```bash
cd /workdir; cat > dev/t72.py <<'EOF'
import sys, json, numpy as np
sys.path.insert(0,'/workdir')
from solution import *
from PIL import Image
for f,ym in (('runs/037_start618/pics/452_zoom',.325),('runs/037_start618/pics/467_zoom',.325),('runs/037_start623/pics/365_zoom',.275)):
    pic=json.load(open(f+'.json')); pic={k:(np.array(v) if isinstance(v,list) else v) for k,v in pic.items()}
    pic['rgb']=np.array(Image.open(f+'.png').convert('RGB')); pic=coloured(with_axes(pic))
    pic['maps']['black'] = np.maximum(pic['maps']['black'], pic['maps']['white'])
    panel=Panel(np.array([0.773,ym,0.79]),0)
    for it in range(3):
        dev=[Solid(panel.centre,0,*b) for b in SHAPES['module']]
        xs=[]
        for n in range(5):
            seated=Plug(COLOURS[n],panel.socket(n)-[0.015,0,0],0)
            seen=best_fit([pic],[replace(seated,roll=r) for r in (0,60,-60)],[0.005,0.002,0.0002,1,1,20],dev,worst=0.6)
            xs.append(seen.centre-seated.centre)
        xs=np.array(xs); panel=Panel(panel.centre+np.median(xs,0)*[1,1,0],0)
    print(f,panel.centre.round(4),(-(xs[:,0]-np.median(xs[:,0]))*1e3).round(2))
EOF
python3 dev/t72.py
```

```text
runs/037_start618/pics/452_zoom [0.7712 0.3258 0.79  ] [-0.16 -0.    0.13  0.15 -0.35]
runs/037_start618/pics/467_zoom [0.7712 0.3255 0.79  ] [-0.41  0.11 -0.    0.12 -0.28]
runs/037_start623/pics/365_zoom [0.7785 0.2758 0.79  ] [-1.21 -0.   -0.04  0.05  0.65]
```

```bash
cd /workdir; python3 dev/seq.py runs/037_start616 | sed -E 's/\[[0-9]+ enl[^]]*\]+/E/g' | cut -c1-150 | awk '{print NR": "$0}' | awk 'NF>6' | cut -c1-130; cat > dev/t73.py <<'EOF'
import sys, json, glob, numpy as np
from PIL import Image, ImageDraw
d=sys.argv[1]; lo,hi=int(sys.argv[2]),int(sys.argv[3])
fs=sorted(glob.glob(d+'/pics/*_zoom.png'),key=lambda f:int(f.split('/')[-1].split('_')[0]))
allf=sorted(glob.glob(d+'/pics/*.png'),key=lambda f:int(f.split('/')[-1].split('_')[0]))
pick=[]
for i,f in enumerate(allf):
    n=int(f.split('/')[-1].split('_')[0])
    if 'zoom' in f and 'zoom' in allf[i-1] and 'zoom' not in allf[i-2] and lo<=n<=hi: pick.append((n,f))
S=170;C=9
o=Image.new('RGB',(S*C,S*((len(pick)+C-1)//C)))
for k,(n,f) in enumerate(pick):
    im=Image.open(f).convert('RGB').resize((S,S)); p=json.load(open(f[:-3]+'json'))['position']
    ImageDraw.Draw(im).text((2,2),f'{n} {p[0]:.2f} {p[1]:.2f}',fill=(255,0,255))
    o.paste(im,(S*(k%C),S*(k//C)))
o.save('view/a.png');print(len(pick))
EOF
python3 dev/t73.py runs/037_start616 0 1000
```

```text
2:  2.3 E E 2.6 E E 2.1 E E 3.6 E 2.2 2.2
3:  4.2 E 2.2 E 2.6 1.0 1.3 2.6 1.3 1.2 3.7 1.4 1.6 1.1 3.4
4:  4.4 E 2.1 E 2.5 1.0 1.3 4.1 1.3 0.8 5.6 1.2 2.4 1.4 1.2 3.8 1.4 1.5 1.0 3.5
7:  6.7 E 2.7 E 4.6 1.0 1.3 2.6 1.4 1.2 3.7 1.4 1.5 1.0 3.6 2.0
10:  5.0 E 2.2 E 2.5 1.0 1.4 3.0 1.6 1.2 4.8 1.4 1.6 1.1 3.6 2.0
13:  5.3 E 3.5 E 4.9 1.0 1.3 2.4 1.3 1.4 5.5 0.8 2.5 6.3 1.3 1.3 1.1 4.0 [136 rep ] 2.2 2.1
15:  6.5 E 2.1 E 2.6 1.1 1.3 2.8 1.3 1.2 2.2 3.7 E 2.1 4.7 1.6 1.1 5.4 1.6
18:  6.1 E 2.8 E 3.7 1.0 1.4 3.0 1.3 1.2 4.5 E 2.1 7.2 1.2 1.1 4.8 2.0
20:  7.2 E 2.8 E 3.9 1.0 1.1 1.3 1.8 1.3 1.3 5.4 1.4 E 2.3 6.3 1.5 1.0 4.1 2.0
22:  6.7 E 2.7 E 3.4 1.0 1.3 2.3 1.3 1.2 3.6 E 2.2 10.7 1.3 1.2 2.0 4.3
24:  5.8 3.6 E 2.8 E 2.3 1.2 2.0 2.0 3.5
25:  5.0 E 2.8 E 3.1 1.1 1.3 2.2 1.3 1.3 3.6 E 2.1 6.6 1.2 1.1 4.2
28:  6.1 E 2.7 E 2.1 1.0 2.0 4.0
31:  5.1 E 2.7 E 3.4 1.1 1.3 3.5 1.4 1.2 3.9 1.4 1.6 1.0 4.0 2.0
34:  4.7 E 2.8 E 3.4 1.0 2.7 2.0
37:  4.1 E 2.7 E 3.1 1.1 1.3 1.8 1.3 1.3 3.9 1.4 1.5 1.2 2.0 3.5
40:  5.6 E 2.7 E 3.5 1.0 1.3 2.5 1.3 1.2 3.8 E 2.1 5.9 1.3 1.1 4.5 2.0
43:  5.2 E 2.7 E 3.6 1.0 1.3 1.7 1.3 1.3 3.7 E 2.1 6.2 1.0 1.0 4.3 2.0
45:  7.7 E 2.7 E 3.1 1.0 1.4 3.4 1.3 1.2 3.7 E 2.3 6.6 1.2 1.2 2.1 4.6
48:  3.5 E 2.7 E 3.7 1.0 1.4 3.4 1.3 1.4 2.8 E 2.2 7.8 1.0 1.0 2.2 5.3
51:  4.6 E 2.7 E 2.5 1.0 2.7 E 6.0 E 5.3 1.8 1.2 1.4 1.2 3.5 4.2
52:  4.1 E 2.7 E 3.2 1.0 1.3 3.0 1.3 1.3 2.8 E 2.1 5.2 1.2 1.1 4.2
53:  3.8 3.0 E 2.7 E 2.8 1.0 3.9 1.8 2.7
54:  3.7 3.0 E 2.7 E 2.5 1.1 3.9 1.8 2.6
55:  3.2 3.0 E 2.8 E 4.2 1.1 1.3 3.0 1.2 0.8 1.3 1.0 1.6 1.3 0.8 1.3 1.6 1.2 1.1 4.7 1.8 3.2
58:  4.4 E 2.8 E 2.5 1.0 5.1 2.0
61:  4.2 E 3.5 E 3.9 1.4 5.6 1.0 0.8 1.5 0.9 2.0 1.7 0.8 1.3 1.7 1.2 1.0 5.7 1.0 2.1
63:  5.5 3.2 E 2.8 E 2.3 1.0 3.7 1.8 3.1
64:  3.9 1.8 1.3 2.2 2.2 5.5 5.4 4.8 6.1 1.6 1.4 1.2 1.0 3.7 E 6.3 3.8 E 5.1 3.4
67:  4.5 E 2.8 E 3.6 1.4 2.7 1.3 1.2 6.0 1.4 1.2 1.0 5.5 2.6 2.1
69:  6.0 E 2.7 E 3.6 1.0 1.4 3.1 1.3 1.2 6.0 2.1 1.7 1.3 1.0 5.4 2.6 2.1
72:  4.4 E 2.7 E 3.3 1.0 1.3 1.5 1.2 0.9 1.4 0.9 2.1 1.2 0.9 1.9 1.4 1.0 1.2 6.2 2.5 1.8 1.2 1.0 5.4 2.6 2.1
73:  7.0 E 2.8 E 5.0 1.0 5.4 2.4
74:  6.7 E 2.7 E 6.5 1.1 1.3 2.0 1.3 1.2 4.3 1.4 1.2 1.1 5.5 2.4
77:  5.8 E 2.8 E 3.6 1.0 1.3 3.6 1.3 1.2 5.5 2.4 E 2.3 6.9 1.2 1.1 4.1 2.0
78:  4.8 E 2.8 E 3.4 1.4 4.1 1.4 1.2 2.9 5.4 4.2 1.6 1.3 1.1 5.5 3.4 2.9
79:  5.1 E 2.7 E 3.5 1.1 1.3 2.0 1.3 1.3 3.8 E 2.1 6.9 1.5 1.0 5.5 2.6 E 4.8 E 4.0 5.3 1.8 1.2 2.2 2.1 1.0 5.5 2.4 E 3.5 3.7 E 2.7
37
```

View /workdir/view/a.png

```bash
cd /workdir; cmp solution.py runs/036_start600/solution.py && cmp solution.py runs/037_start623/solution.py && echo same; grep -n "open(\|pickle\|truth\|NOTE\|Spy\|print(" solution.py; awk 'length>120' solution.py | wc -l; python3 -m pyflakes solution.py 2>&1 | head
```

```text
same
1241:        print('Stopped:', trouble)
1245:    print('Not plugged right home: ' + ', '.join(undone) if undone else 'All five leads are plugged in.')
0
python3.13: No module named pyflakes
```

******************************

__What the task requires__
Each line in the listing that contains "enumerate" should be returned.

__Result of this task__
for i,f in enumerate(allf):
for k,(n,f) in enumerate(pick):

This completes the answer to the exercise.